This Week in Regulation for Broadcasters: March 5, 2022 to March 11, 2022

Here are some of the regulatory developments of significance to broadcasters from the last week, and a look ahead to events of importance next week, with links to where you can go to find more information as to how these actions may affect your operations.

  • The Media Bureau this week released the first of what will likely be a series of decisions resolving conflicts between mutually exclusive applications for new noncommercial FM stations filed during last year’s filing window. Mutually exclusive applicants are those that, because of interference considerations, cannot both be granted. These applicants did not enter into settlement agreements when the FCC provided a window for voluntary resolutions of conflicts earlier this year.  Because there was no voluntary resolution offered to the FCC, the applications underwent comparative consideration by the FCC.  The 15 groups of mutually exclusive applicants analyzed this week were all resolved through a “307(b) analysis,” a technical review as to whether one of the applicants will provide substantially more first or second noncommercial radio service than the other applicant (see our article describing the application of the 307(b) analysis here).  As a result of this analysis, fifteen applicants were tentatively selected to be awarded construction permits (Memorandum Opinion and Order).  These were relatively easy conflicts to resolve, as each group had only two mutually exclusive applicants.  The FCC is analyzing other groups of mutually exclusive applicants, some including groups of many conflicting applications where only one will be selected.  Where the 307(b) analysis of the relative coverage areas does not find meaningful differences between mutually exclusive applicants, the FCC will conduct a “point system” analysis of other attributes of the applicants.  See our article here for more information on the FCC selection criteria for mutually exclusive noncommercial applications.
  • A consent decree requiring a company to pay a $250,000 penalty and surrender about 100 LPTV authorizations shows the FCC’s insistence that LPTV applicants filing construction permits for changes in their transmitter site locations have a serious intent to permanently construct the proposed new facilities and to continuously serve the public in the area authorized by the permits. In this decree, the FCC explained that the company had abused FCC processes by filing for and receiving construction permits for changes in at least 30 of its stations and only operating those stations for a matter of days before taking them silent and filing applications to move to yet another transmitter site.  The FCC found that the company tried to use a series of “minor” changes (which can be filed at any time) to accomplish a “major” change in the stations, when major changes are only permissible during rare filing windows.  The company also used the serial minor changes to “hop” signals closer to urban areas, when many of the permits for the stations were awarded as of a result of a filing window designed to authorize new stations to serve rural areas (Order and Consent Decree).
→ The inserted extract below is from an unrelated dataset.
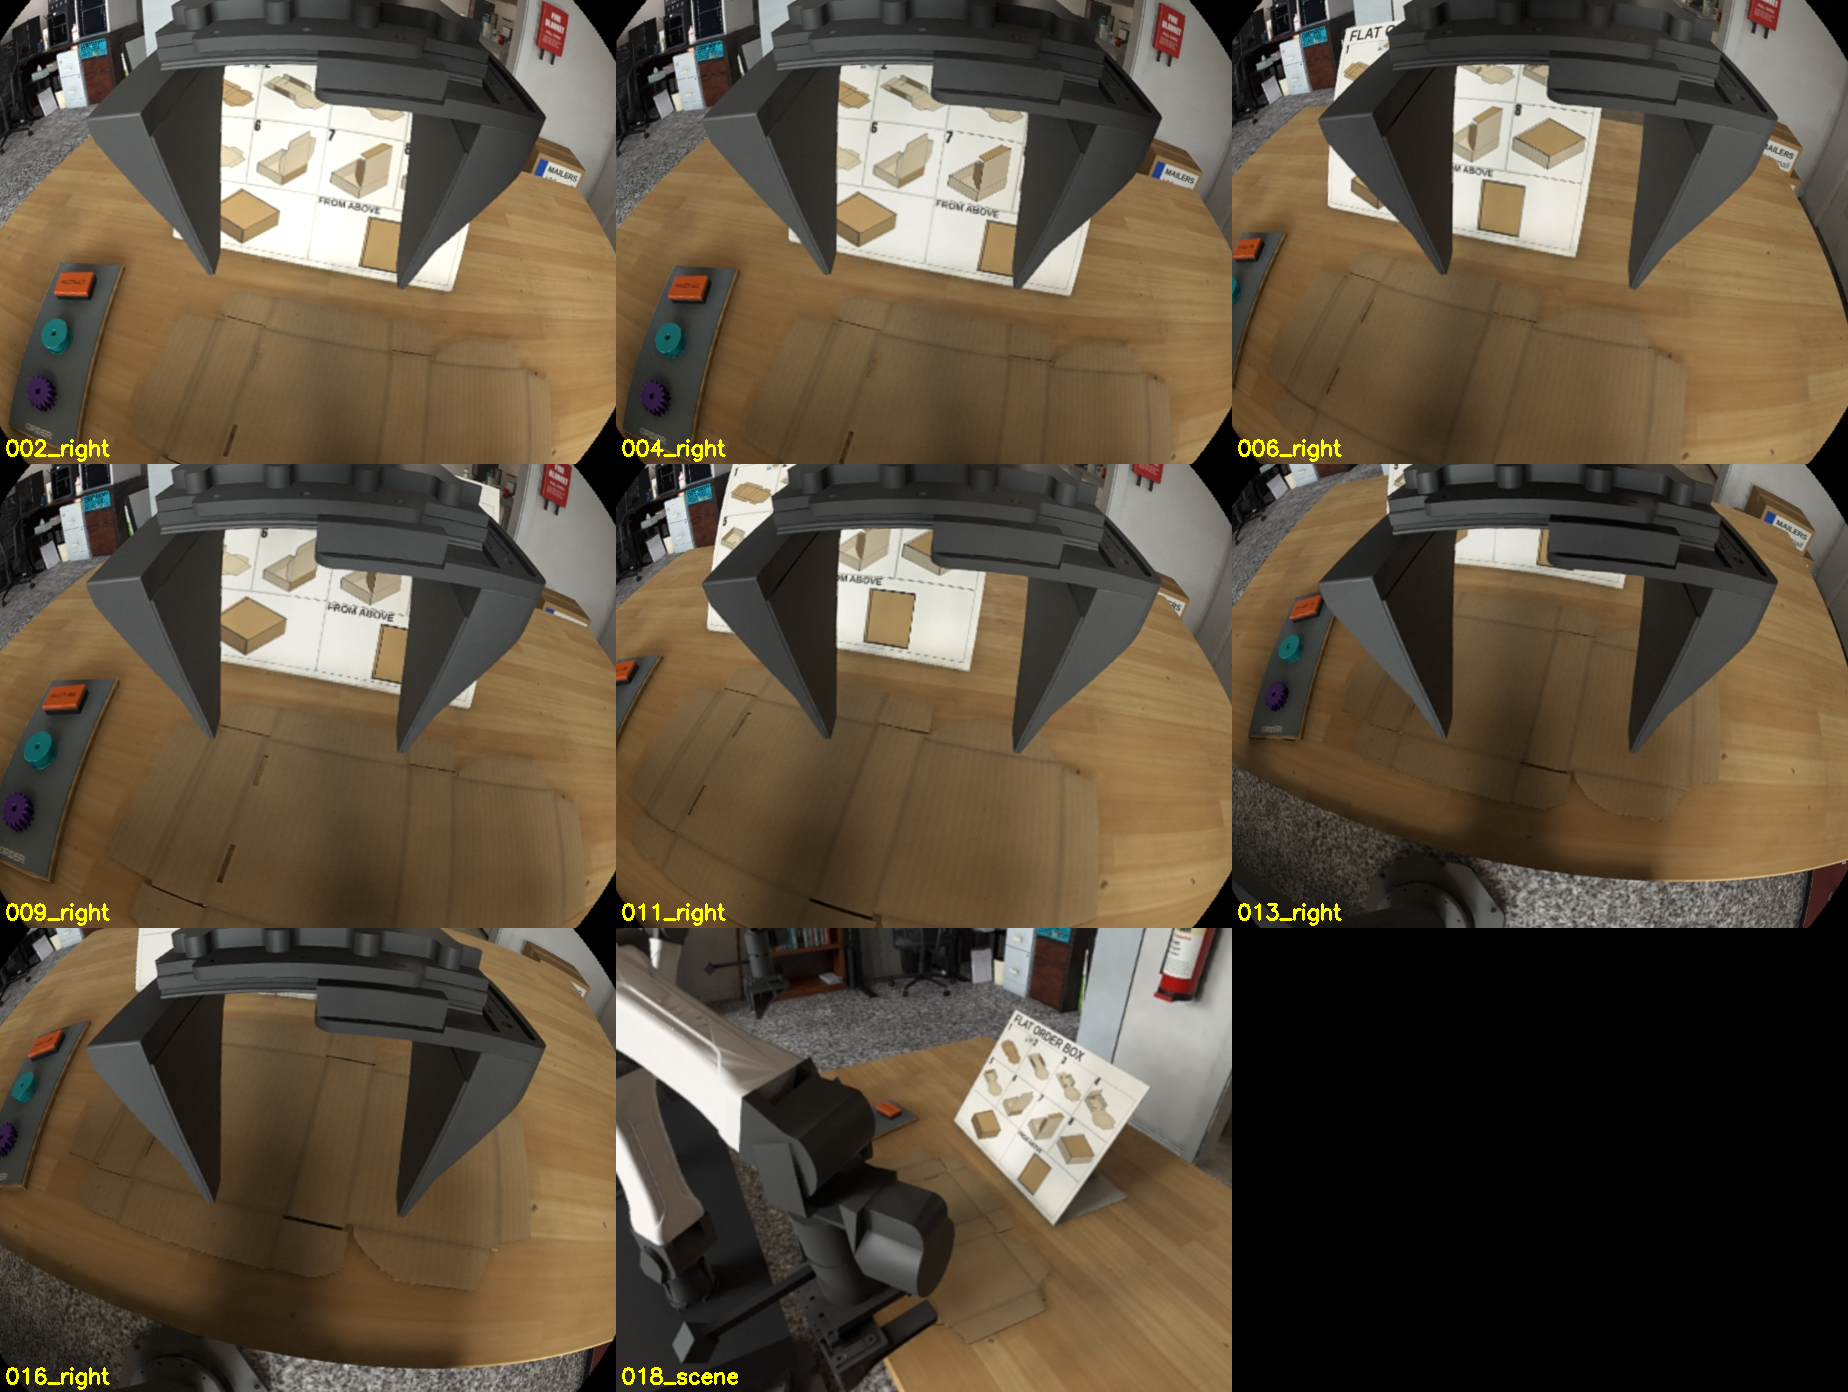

This decision mirrors similar decisions from the Media Bureau in connection with FM translators.  We wrote more about this week’s decision on our Broadcast Law Blog, here.
  • The Office of Management and Budget approved the paperwork collection aspects of the FCC’s new rules on enhanced sponsorship identifications required for broadcast programming paid for by foreign governments and their agents. These rules also require that broadcasters, when selling any block of program time, investigate the buyer to make sure that it is not a foreign agent.  These rules will become effective on a date to be announced by the Media Bureau – an announcement that is expected soon.
  • Our law partner Mitch Stabbe wrote a two-part article on the Broadcast Law Blog about legal concerns that stations should keep in mind when designing advertising or promotions using March Madness, the Final Four, and many other trademarks associated with the upcoming NCAA basketball tournaments. (Part 1, Part 2)

Looking ahead to next week, March 14 is the effective date for a new FCC requirement that stations consider a write-in candidate’s social media and online presence when deciding if the candidate is a “legally qualified candidate” entitled to the protections of the FCC’s political broadcasting rules.  See our article on this rule change here.  March 14 is also the deadline to submit reply comments in the ATSC 3.0 licensing rulemaking.  In that proceeding, the FCC proposes to determine that the station originating the programming is responsible for legal and regulatory compliance when their programming is “hosted” on the multicast stream of another station as part of the Next Gen TV transition.  Read the comments submitted in that docket, here.  And with the March 13th start of Daylight Saving Time, operators of AM daytime-only stations and stations with pre-sunrise and/or post-sunset authorizations should confirm that they are operating with the proper sign-on and sign-off times specified on their current FCC authorizations, as these times are usually specified in “standard time.”